North Carolina Air National Guard hauls over 100,000 pounds of supplies from the Federal Emergency Management Agency in a C17 to Western North Carolina as a part of Hurricane Helene support. (U.S. Air National Guard photo by Maj. Monica Ebert)
In a political year in which a steady stream of good and hopeful news and policy progress has been accompanied by a relentless drumbeat of disinformation and delusion, it’s unsurprising that one of the year’s biggest events and news stories – Hurricane Helene – has produced just such a maddening combination of late in North Carolina.
The encouraging news, of course, is to be found in the response we’ve seen from elected leaders, public officials and average citizens of all political stripes.
First, were the neighbors and emergency personnel who performed countless acts of selfless heroism to rescue and care for people in need. Time and again, we’ve been reminded that while we may be a divided and querulous state and nation, we’re not so divided that we (or most of us anyway) have lost our instincts for basic human empathy.
When rescuers plucked someone from flood waters or nurses worked under dreadful conditions in a disabled hospital, or neighbors hosted a displaced stranger, shared bottled water, or shoveled mud from a basement, the politics of the people involved weren’t a factor.
And despite the fear and discord that false rumors have helped sow, it’s also been clear that leaders of both major political parties want to respond to the disaster.
This encouraging truth has been on display at all levels of government in recent weeks as officials worked to allocate and distribute public funds to hurricane relief and recovery.
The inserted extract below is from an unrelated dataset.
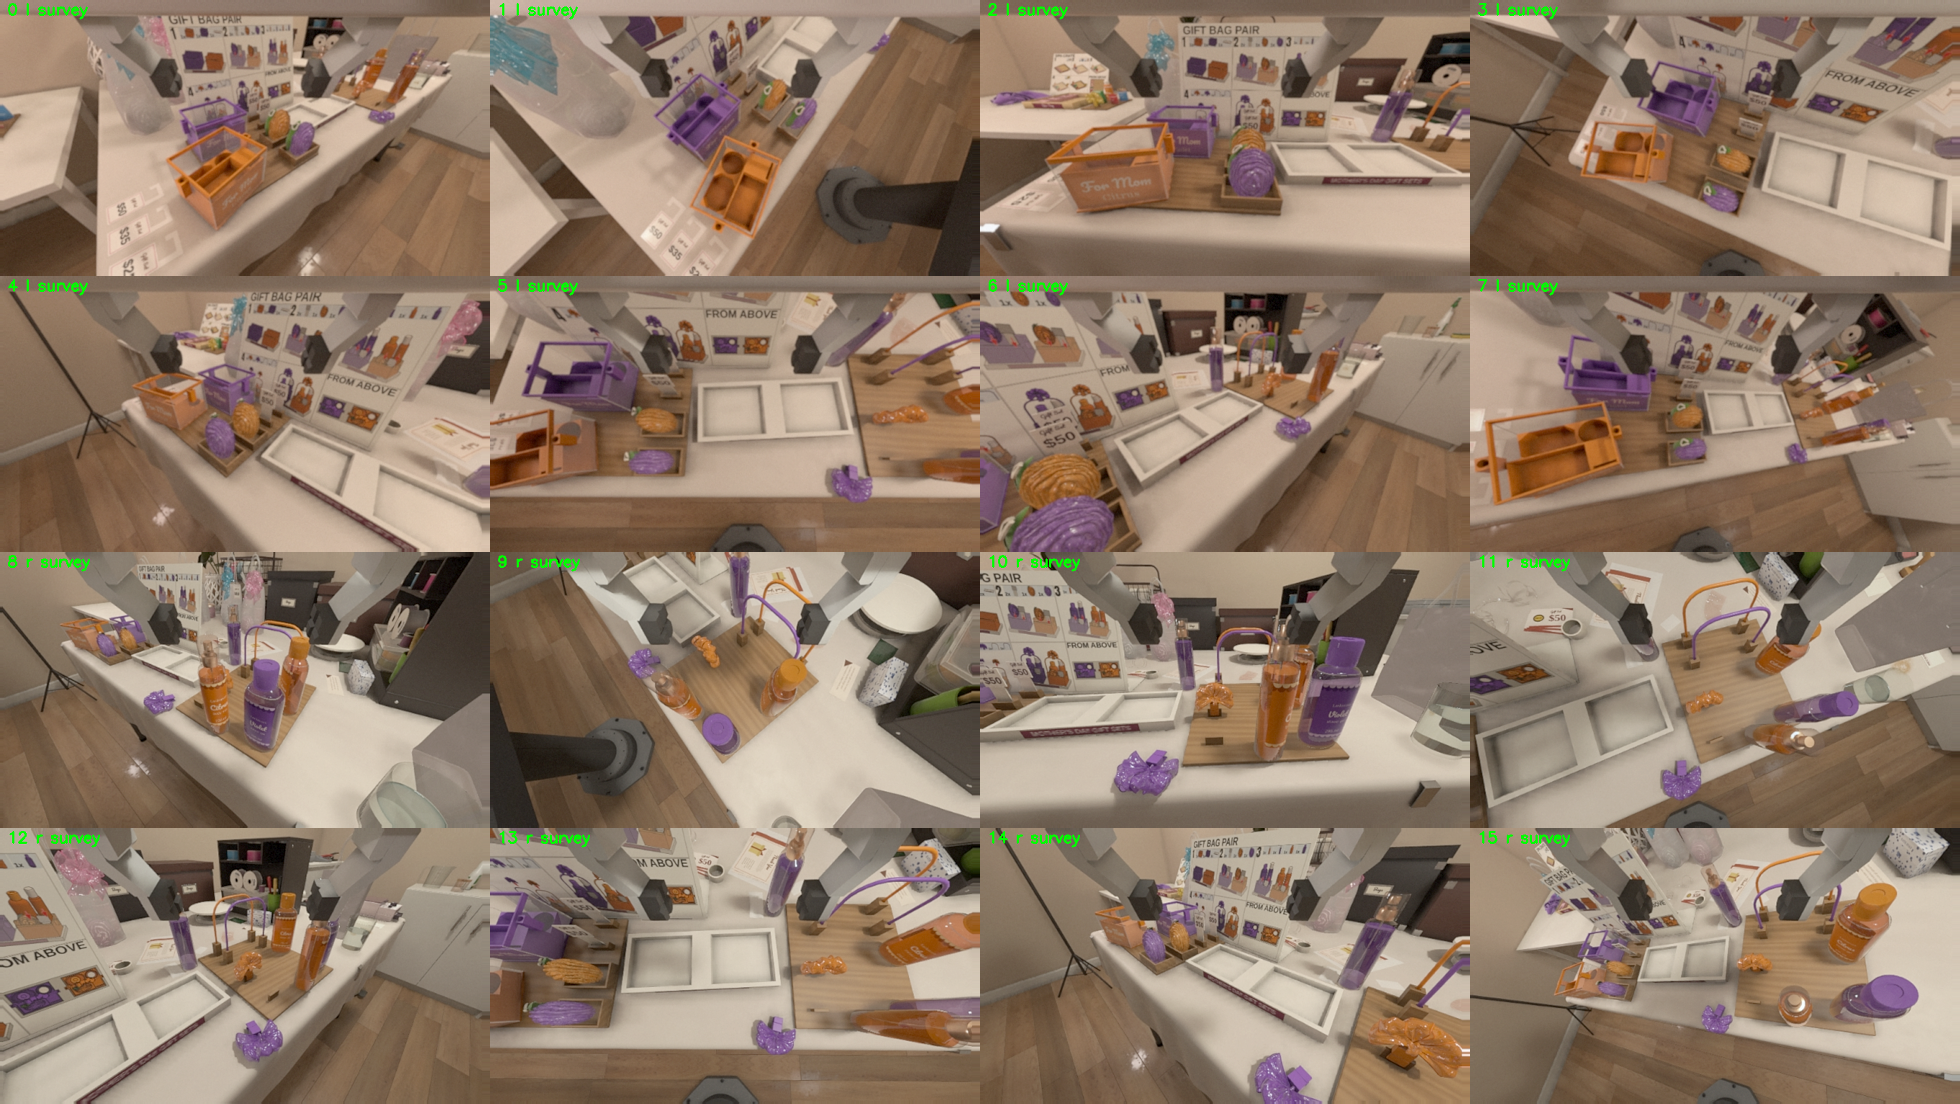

This isn’t to say that efforts thus far have been perfect. The General Assembly’s latest relief bill – a measure written behind closed doors that spends around 600 million dollars (only about 15 percent of what Gov. Roy Cooper asked for) – is woefully inadequate. Going forward, state legislators need to be more transparent and spend a lot more.
But the bipartisan commitment to a hurricane response is at least a reminder that North Carolinians still care about their neighbors, retain many common bonds and can work together to use government to make life better for all. One hopes fervently that’s a pattern that our leaders build on going forward.
None of this, unfortunately, is to say that Helene hasn’t also helped feed a pair of dangerous cancers that currently plague us.
Cancer Number One has been most evident in the flood of cynical lies and disinformation that a small handful of politicians, activists and confused citizens have spread in the storm’s aftermath. Sadly, thanks to social media, things that would have once been summarily dismissed as ridiculous urban legends have spread instantly and with an air of apparent authority today – so much so that a handful of disturbed individuals even sought to disrupt relief efforts
U.S. House Freedom Caucus chair, Congressman Andy Harris (R-Md.)
And Cancer Number Two involves the growing affinity for authoritarianism – some even call it, with some justification, a brand of fascism – that’s gained momentum on the political right.
It’s hard to believe and sad to say, but after years in which far-right U.S. politicians have cozied up ever closer to Russian dictator Vladimir Putin, some are now starting to directly emulate him.
The latest deeply disturbing example: the call by some extremist politicians and advocates – including, for heaven’s sake, a GOP Maryland congressman named Andy Harris who heads the U.S. House Freedom Caucus – to ignore our state’s election results. The group said last week that the North Carolina legislature should pass a law that disregards our state’s election results and simply hand its 16 electoral votes to Donald Trump.
Yes, you read that right.
According to these extremists, the disruptions to the state’s election process caused by the hurricane were such that the legislature should substitute its own judgment for that of millions of North Carolina voters.
And, while the congressman tried later to partially walk his remarks back, it’s still hard to know whether to laugh or cry and such deranged lunacy.
First of all, thanks to the heroic and bipartisan efforts of our state’s election officials, North Carolinians are voting at a record clip. This is true even in hurricane-impacted counties.
But more to the point, it simply staggers the imagination that any elected official in the world’s greatest democracy would make such an outrageous suggestion.
Earth to the Freedom Caucus, if this is your attitude, you’re in the wrong country.
Thankfully, even most conservative Republicans – partisans who continue to officially to back one of the chief sources of Helene disinformation, former President Donald Trump – recognize how outrageous and absurd such a suggestion is.
As Politico reported last week, this includes arch-conservative western North Carolina GOP congressman Patrick McHenry.
“It makes no sense whatsoever to prejudge the election outcome. And that is a misinformed view of what is happening on the ground in North Carolina, bless his heart,” said McHenry of his GOP colleague’s suggestion.
Good for McHenry.
And good for all those – politicians, public servants and average folks — who continue to recognize Abraham Lincoln’s great observation that, for all of our differences and despite the malevolent efforts of the Putins of the world, “We are not enemies, but friends. We must not be enemies.”
May it continue to be the prevailing belief.